My laptop is the only thing I need although I appreciate a bit of peace and quiet. When I’m working full-time I try to get an hour of writing done before I start work and then tinker a bit in the evening if I feel like it. I’ve taken a break from work for six months at the moment, so as long as I write 5,000 words in a day I don’t have any particular ritual or habits. Except, if I’m writing I pause the TV.
Does the outside world exist or are you lost to us for a period of time as the magic works?
Most of the time writing feels like effort and I’m acutely aware that I’m doing it, but there are periods of time every day where I get lost in the characters or the action or get entranced with a backstory that I never guessed existed except it was quite clear that it also had to because it explains everything; at those times it feels like pure joy. When I’m thinking about writing afterward that’s the feeling that stays and it’s always a bit of shock when I sit down an hour later or a day later and it’s back to being a chore.
What does your workspace look like?
I work sitting on my couch which is brown leather with a yellow double lambskin covering it and my laptop plopped in the seat next to me. I sit cross-legged until I can’t feel my feet anymore and then I get to take a break to have a stretch. I do have a desk and chair in another room with a window looking out over my cherry trees which seems like it should be perfect, but I never wrote much sitting there and the desk now can’t be sat in because all my gadget boxes are stored under there along with a tangle of old cords and plugs. I have my laptop open all day to browse the internet and look up things as they occur to me so it just makes sense to write in the same place.
Edit as you go or just keep getting words out?
Apart from the odd word or two that obviously come out wrong I just get all the words out. I have a different mindset when I’m making things up than when I’m looking for errors or structural integrity so it makes sense for me to keep them entirely separate. Often I throw out large paragraphs, scenes or even chapters when I’m editing to keep the writing and plot as tight as they can be so it doesn’t make sense to polish them beautifully.
I see many writers counting words in a day. Word counter or other method of keeping track of progression?
I have a daily word count when I’m writing a first draft of 1,000 words when I’m working full-time, up to 5,000 on the weekends, or 5,000 words per day now I’m on a career break. I use the magic of Microsoft word to keep track of that for me. Also, if there are other priorities during that time I’ll take a day out here and there to do something completely different. For example I recently recorded my first audiobook and took a day out to record and produce the files for that to meet specifications. As long as I’m working it’s okay.
So, that first draft is down. Roughly how long did it take? And what shape is it in?

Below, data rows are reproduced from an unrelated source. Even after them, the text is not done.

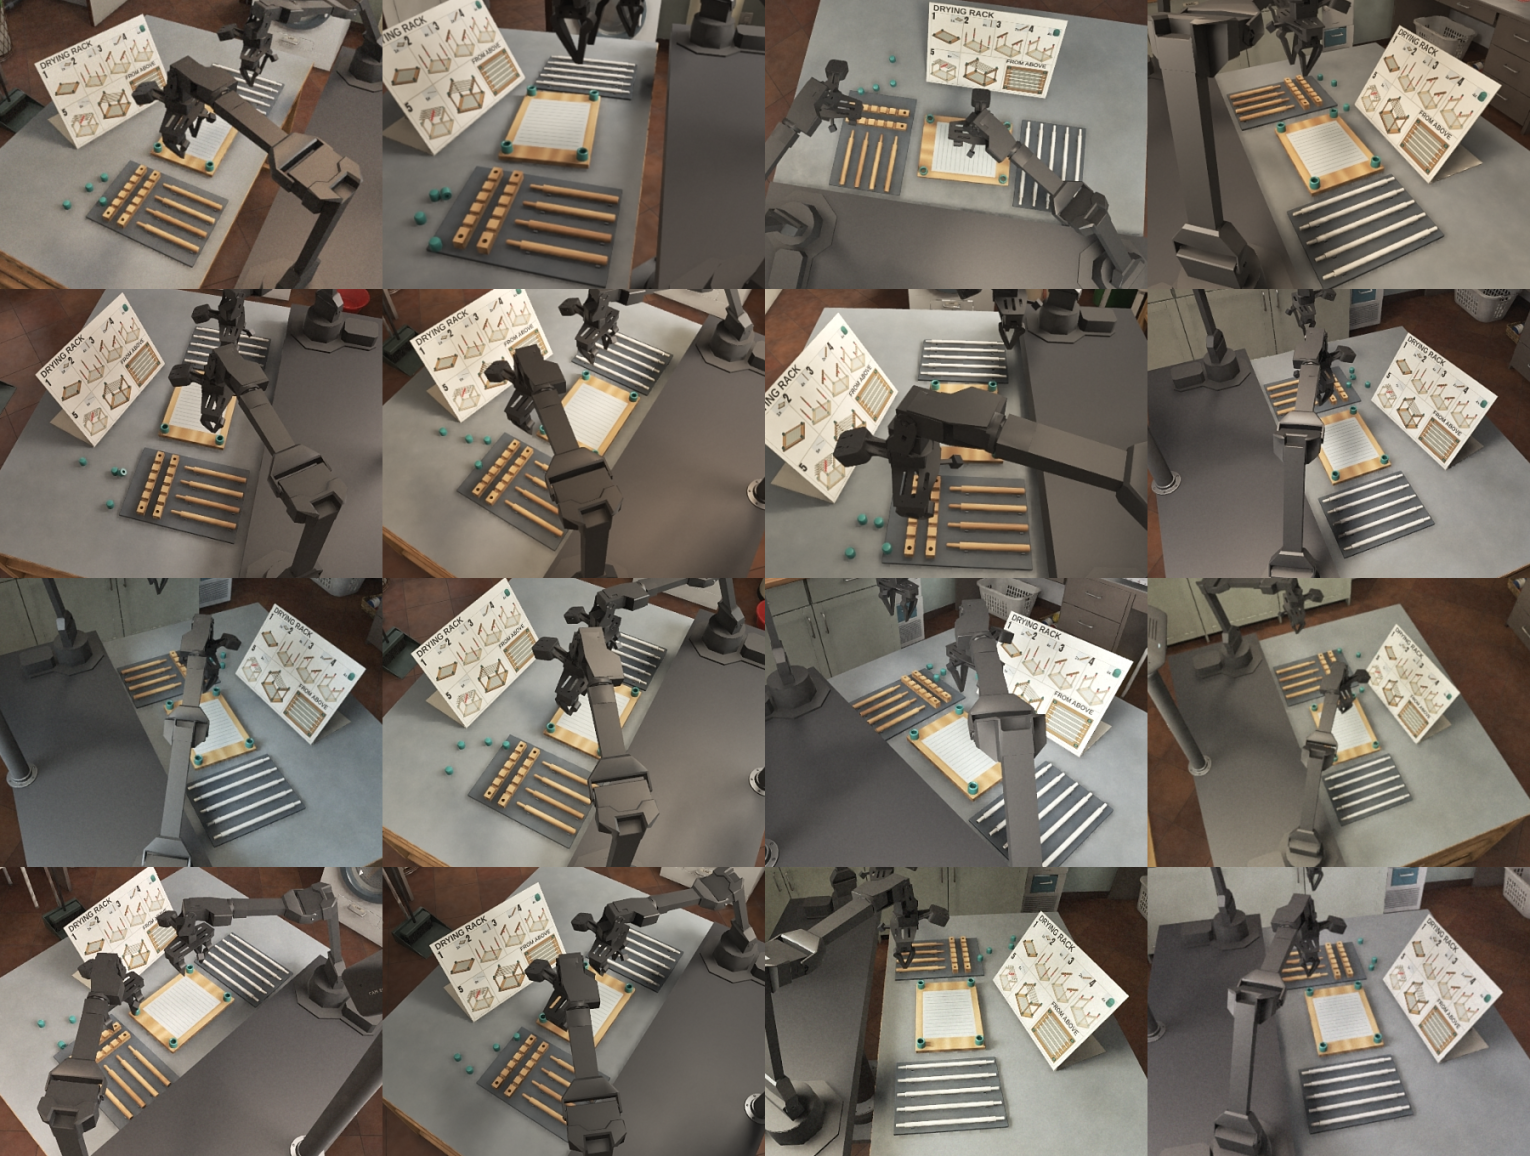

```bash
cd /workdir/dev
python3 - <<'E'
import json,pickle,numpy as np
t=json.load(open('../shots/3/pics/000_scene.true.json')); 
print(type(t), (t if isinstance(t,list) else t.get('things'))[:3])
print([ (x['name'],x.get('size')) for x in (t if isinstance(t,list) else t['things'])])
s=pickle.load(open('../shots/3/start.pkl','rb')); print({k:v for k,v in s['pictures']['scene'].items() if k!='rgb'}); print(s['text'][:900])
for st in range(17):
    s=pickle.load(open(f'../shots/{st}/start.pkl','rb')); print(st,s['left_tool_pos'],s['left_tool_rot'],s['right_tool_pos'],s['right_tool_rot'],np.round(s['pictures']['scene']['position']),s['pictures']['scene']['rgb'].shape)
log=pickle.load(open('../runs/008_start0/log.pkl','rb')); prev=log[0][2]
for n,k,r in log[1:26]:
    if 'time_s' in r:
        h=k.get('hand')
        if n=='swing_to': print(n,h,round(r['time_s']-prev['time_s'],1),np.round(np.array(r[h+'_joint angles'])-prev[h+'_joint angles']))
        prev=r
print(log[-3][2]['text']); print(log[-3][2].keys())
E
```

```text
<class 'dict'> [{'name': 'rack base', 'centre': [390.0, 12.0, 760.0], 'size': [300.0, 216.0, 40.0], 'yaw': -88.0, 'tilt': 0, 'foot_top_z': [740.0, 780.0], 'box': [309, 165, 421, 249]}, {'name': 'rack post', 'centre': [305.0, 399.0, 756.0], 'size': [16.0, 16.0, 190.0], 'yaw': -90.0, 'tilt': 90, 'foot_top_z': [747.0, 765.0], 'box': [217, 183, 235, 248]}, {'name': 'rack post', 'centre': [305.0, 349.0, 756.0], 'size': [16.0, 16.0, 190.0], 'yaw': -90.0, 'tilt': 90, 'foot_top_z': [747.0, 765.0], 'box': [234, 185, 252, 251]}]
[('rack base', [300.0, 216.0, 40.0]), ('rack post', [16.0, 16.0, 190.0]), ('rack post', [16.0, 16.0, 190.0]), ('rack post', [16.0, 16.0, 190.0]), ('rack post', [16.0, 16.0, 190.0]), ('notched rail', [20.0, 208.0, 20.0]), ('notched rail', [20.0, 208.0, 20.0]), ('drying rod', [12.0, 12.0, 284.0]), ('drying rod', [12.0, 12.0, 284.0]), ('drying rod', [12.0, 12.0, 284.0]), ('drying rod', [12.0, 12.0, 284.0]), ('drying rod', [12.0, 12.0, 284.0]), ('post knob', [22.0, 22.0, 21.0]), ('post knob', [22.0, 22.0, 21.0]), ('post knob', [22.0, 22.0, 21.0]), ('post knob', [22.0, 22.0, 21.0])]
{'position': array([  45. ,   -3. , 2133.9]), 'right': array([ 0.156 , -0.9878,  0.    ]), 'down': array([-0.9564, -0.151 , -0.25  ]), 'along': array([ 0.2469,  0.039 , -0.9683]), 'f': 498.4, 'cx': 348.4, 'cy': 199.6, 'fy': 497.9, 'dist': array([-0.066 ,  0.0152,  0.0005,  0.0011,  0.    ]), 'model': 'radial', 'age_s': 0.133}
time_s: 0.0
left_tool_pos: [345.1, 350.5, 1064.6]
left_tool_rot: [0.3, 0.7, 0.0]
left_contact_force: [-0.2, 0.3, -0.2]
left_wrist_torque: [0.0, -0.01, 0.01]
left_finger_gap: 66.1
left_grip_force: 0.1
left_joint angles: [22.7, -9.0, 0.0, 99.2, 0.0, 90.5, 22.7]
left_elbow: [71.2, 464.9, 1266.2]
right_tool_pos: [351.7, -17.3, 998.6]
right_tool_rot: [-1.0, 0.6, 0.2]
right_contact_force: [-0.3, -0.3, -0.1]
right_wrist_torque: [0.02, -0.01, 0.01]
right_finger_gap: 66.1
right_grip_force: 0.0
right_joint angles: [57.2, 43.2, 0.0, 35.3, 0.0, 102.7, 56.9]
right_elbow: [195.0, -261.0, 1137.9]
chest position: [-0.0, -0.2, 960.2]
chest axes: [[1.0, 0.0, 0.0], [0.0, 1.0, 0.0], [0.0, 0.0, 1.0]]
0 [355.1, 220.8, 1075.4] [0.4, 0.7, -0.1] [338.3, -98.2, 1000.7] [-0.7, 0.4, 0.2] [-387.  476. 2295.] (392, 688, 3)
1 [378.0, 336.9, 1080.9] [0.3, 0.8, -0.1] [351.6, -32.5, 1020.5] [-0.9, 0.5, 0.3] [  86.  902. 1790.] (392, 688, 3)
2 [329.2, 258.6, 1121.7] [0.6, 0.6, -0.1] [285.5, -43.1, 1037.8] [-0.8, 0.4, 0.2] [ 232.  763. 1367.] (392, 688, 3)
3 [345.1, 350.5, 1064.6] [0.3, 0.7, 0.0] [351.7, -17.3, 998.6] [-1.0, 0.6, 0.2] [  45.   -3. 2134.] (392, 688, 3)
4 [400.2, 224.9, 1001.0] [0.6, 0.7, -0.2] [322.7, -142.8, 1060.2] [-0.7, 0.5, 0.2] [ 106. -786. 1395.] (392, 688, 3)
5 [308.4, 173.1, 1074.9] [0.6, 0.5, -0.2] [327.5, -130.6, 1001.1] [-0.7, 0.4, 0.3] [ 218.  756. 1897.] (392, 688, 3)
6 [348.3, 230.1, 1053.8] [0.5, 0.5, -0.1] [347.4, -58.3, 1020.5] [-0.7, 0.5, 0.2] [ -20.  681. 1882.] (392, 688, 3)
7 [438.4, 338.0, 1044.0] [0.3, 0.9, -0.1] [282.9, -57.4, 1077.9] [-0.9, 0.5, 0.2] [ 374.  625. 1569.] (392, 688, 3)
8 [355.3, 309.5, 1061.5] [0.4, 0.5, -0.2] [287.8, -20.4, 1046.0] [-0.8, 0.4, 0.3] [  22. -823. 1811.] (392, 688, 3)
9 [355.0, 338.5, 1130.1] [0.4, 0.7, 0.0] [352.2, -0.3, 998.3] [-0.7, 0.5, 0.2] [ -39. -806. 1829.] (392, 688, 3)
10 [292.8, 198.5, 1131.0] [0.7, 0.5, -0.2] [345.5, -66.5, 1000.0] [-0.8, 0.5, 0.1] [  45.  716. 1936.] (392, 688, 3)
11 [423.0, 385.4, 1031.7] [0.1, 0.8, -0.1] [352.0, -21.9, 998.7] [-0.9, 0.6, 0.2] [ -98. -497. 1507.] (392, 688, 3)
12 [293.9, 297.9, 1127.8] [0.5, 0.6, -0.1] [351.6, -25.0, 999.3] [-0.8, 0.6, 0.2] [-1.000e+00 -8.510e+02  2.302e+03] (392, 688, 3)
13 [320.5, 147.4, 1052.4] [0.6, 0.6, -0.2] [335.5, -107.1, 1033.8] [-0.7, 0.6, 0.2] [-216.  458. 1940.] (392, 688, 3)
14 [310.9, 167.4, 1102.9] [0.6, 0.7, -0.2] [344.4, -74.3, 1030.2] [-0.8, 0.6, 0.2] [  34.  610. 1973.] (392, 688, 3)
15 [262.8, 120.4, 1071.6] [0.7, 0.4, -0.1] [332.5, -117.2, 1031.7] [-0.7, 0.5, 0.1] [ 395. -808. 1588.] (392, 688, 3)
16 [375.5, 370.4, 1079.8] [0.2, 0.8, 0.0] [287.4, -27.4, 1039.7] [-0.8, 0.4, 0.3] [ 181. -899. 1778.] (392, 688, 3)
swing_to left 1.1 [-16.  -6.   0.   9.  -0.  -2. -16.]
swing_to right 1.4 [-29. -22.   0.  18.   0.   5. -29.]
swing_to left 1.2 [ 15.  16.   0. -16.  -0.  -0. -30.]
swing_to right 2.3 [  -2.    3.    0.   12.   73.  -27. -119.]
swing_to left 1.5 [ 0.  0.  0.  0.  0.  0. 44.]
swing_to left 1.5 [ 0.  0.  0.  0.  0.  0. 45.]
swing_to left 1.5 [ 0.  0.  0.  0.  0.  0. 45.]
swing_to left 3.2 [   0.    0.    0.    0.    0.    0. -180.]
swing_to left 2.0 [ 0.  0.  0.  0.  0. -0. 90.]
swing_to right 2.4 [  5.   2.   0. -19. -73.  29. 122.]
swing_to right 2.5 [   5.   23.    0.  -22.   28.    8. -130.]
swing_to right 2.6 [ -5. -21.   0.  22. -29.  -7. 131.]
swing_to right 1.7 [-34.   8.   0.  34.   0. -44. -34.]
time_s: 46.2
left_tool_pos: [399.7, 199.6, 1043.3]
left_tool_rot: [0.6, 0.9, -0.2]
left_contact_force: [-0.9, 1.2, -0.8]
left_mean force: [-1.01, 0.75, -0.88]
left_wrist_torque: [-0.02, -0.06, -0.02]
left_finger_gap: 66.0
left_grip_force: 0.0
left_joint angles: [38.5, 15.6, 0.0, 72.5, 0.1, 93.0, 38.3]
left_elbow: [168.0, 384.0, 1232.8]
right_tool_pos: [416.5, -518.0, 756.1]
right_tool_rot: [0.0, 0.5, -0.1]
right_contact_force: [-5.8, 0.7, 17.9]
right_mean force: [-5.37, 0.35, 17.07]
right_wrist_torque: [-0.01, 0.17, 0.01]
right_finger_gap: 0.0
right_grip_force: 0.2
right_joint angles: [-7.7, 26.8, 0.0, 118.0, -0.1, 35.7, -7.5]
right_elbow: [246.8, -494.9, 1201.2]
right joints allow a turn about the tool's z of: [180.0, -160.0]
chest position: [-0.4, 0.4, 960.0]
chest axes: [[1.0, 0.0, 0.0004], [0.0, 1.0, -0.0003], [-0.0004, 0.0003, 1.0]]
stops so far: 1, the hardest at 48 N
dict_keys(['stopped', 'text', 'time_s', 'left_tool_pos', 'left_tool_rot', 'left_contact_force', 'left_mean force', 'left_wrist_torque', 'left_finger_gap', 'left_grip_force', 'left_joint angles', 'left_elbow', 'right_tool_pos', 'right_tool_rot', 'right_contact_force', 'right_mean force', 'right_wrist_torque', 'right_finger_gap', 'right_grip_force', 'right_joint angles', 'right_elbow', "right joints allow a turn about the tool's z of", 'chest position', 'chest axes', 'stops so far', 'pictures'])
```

It took somewhere around two months. The shape is a bit rough because I haven’t been working to a set path so there’s usually some characters who have spent a great time waffling on about things that don’t matter at all and a few events laying groundwork for scenes that never happened. They’re not recommended reading for the most part.
In what format do you like to read it through, ereader, paper or the computer screen?
I put it on my ereader so that it looks the same as any other book I’m reading. If I try to read it through on my computer screen I fiddle with individual bits of it while I’m going through so there’s never that ability to get a sense of how everything is.
What happens now that first draft is done?
The first thing I do is go back and rewrite the beginning now that I know all the characters so much better. I’ll then work through to fill in the scenes that were never written but are now essential. Next step is to send it off to a beta reader to see if the story works for someone other than myself.
Thanks for digging into the depths of the first draft. It’s been a pleasure having you.